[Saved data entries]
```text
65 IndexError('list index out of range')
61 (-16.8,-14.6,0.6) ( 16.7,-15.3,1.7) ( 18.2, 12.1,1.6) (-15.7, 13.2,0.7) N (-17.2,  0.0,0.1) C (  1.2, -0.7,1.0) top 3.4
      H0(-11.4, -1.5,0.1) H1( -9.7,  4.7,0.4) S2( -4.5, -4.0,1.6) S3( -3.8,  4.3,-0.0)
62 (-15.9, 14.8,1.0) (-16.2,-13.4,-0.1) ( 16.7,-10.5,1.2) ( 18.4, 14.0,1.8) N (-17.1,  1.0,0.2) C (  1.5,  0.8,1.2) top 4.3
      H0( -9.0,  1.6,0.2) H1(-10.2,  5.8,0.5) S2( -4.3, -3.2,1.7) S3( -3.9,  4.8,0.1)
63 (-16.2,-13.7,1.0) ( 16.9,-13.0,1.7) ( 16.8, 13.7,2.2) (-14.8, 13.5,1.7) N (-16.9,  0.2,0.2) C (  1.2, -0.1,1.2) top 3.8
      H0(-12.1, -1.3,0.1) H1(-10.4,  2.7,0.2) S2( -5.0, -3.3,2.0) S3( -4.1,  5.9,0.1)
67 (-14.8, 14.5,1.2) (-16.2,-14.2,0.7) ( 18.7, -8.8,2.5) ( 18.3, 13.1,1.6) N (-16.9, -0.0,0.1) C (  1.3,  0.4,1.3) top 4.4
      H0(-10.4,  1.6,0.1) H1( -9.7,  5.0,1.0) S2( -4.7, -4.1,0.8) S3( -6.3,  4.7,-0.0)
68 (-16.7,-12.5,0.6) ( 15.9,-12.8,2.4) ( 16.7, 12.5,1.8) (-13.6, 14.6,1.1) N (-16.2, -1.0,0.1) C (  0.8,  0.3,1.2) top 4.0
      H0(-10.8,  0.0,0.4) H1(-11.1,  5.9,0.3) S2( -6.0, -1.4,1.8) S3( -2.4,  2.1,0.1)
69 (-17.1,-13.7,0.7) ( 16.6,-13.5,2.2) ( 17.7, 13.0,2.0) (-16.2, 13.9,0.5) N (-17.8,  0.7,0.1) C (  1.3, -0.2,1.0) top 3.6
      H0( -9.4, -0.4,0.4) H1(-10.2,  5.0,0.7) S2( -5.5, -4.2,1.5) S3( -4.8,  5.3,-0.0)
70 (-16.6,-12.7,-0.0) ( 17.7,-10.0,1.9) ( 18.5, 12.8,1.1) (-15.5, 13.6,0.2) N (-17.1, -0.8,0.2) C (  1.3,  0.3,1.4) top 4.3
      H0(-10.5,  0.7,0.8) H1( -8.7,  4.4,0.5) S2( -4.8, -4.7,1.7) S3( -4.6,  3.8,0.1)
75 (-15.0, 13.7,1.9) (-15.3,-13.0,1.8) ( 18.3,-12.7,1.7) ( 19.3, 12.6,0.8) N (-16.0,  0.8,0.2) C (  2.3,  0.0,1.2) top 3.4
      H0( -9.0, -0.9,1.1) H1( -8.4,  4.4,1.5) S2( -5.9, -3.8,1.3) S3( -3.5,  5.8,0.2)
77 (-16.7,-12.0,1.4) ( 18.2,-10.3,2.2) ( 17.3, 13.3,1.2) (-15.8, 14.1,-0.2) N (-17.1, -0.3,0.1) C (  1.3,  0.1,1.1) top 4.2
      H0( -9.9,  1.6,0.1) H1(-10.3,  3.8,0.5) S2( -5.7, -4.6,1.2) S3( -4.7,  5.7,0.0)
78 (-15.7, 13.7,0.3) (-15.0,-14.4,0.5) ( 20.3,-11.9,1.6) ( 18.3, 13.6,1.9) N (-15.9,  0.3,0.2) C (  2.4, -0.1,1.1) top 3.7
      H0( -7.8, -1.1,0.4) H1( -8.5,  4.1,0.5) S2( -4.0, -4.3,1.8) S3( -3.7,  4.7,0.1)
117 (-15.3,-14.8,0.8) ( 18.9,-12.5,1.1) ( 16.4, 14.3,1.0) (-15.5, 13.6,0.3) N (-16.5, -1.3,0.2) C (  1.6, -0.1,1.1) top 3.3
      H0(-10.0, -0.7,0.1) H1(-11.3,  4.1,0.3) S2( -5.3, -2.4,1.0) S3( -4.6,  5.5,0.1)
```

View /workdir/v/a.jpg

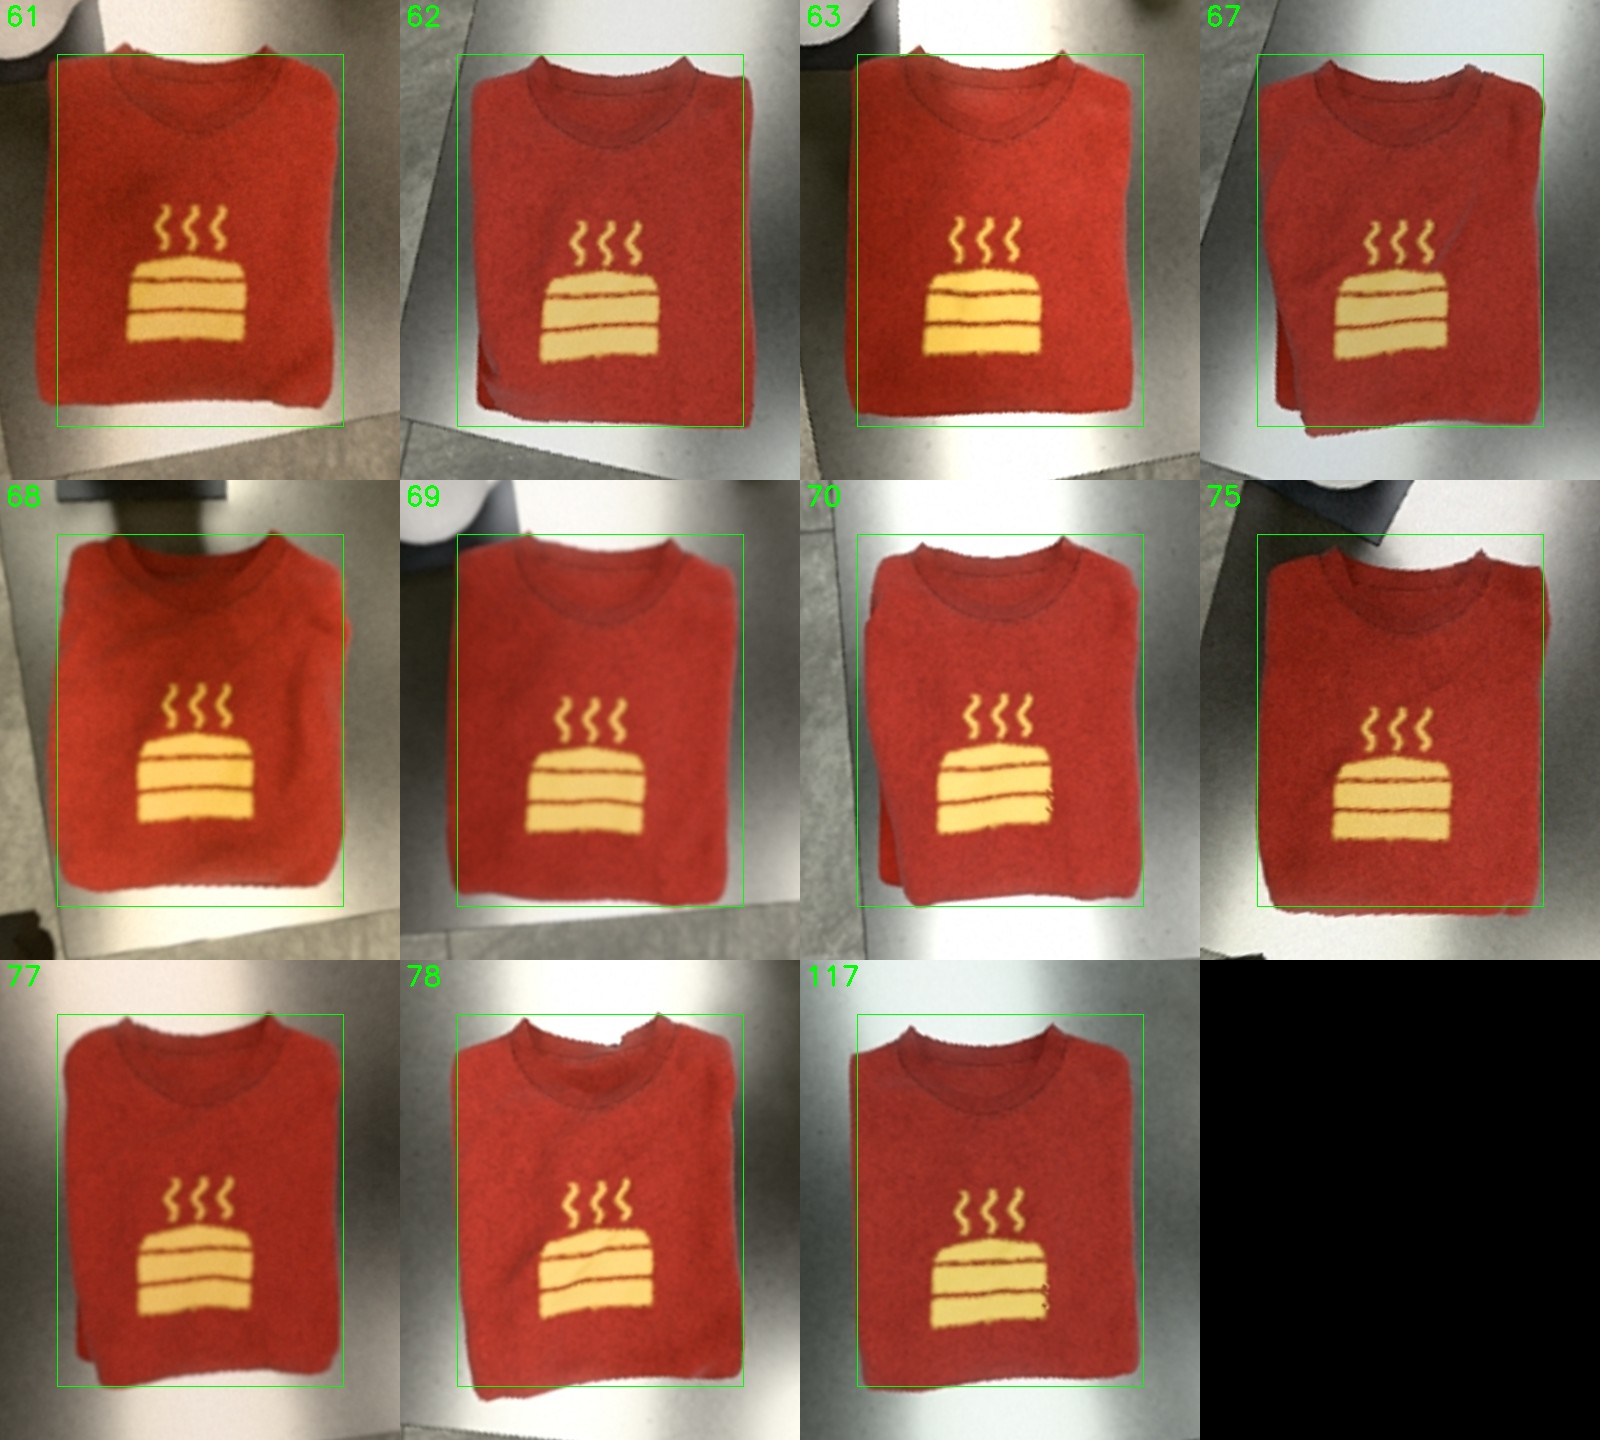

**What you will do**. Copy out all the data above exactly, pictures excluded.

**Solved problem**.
```text
65 IndexError('list index out of range')
61 (-16.8,-14.6,0.6) ( 16.7,-15.3,1.7) ( 18.2, 12.1,1.6) (-15.7, 13.2,0.7) N (-17.2,  0.0,0.1) C (  1.2, -0.7,1.0) top 3.4
      H0(-11.4, -1.5,0.1) H1( -9.7,  4.7,0.4) S2( -4.5, -4.0,1.6) S3( -3.8,  4.3,-0.0)
62 (-15.9, 14.8,1.0) (-16.2,-13.4,-0.1) ( 16.7,-10.5,1.2) ( 18.4, 14.0,1.8) N (-17.1,  1.0,0.2) C (  1.5,  0.8,1.2) top 4.3
      H0( -9.0,  1.6,0.2) H1(-10.2,  5.8,0.5) S2( -4.3, -3.2,1.7) S3( -3.9,  4.8,0.1)
63 (-16.2,-13.7,1.0) ( 16.9,-13.0,1.7) ( 16.8, 13.7,2.2) (-14.8, 13.5,1.7) N (-16.9,  0.2,0.2) C (  1.2, -0.1,1.2) top 3.8
      H0(-12.1, -1.3,0.1) H1(-10.4,  2.7,0.2) S2( -5.0, -3.3,2.0) S3( -4.1,  5.9,0.1)
67 (-14.8, 14.5,1.2) (-16.2,-14.2,0.7) ( 18.7, -8.8,2.5) ( 18.3, 13.1,1.6) N (-16.9, -0.0,0.1) C (  1.3,  0.4,1.3) top 4.4
      H0(-10.4,  1.6,0.1) H1( -9.7,  5.0,1.0) S2( -4.7, -4.1,0.8) S3( -6.3,  4.7,-0.0)
68 (-16.7,-12.5,0.6) ( 15.9,-12.8,2.4) ( 16.7, 12.5,1.8) (-13.6, 14.6,1.1) N (-16.2, -1.0,0.1) C (  0.8,  0.3,1.2) top 4.0
      H0(-10.8,  0.0,0.4) H1(-11.1,  5.9,0.3) S2( -6.0, -1.4,1.8) S3( -2.4,  2.1,0.1)
69 (-17.1,-13.7,0.7) ( 16.6,-13.5,2.2) ( 17.7, 13.0,2.0) (-16.2, 13.9,0.5) N (-17.8,  0.7,0.1) C (  1.3, -0.2,1.0) top 3.6
      H0( -9.4, -0.4,0.4) H1(-10.2,  5.0,0.7) S2( -5.5, -4.2,1.5) S3( -4.8,  5.3,-0.0)
70 (-16.6,-12.7,-0.0) ( 17.7,-10.0,1.9) ( 18.5, 12.8,1.1) (-15.5, 13.6,0.2) N (-17.1, -0.8,0.2) C (  1.3,  0.3,1.4) top 4.3
      H0(-10.5,  0.7,0.8) H1( -8.7,  4.4,0.5) S2( -4.8, -4.7,1.7) S3( -4.6,  3.8,0.1)
75 (-15.0, 13.7,1.9) (-15.3,-13.0,1.8) ( 18.3,-12.7,1.7) ( 19.3, 12.6,0.8) N (-16.0,  0.8,0.2) C (  2.3,  0.0,1.2) top 3.4
      H0( -9.0, -0.9,1.1) H1( -8.4,  4.4,1.5) S2( -5.9, -3.8,1.3) S3( -3.5,  5.8,0.2)
77 (-16.7,-12.0,1.4) ( 18.2,-10.3,2.2) ( 17.3, 13.3,1.2) (-15.8, 14.1,-0.2) N (-17.1, -0.3,0.1) C (  1.3,  0.1,1.1) top 4.2
      H0( -9.9,  1.6,0.1) H1(-10.3,  3.8,0.5) S2( -5.7, -4.6,1.2) S3( -4.7,  5.7,0.0)
78 (-15.7, 13.7,0.3) (-15.0,-14.4,0.5) ( 20.3,-11.9,1.6) ( 18.3, 13.6,1.9) N (-15.9,  0.3,0.2) C (  2.4, -0.1,1.1) top 3.7
      H0( -7.8, -1.1,0.4) H1( -8.5,  4.1,0.5) S2( -4.0, -4.3,1.8) S3( -3.7,  4.7,0.1)
117 (-15.3,-14.8,0.8) ( 18.9,-12.5,1.1) ( 16.4, 14.3,1.0) (-15.5, 13.6,0.3) N (-16.5, -1.3,0.2) C (  1.6, -0.1,1.1) top 3.3
      H0(-10.0, -0.7,0.1) H1(-11.3,  4.1,0.3) S2( -5.3, -2.4,1.0) S3( -4.6,  5.5,0.1)
```

View /workdir/v/a.jpg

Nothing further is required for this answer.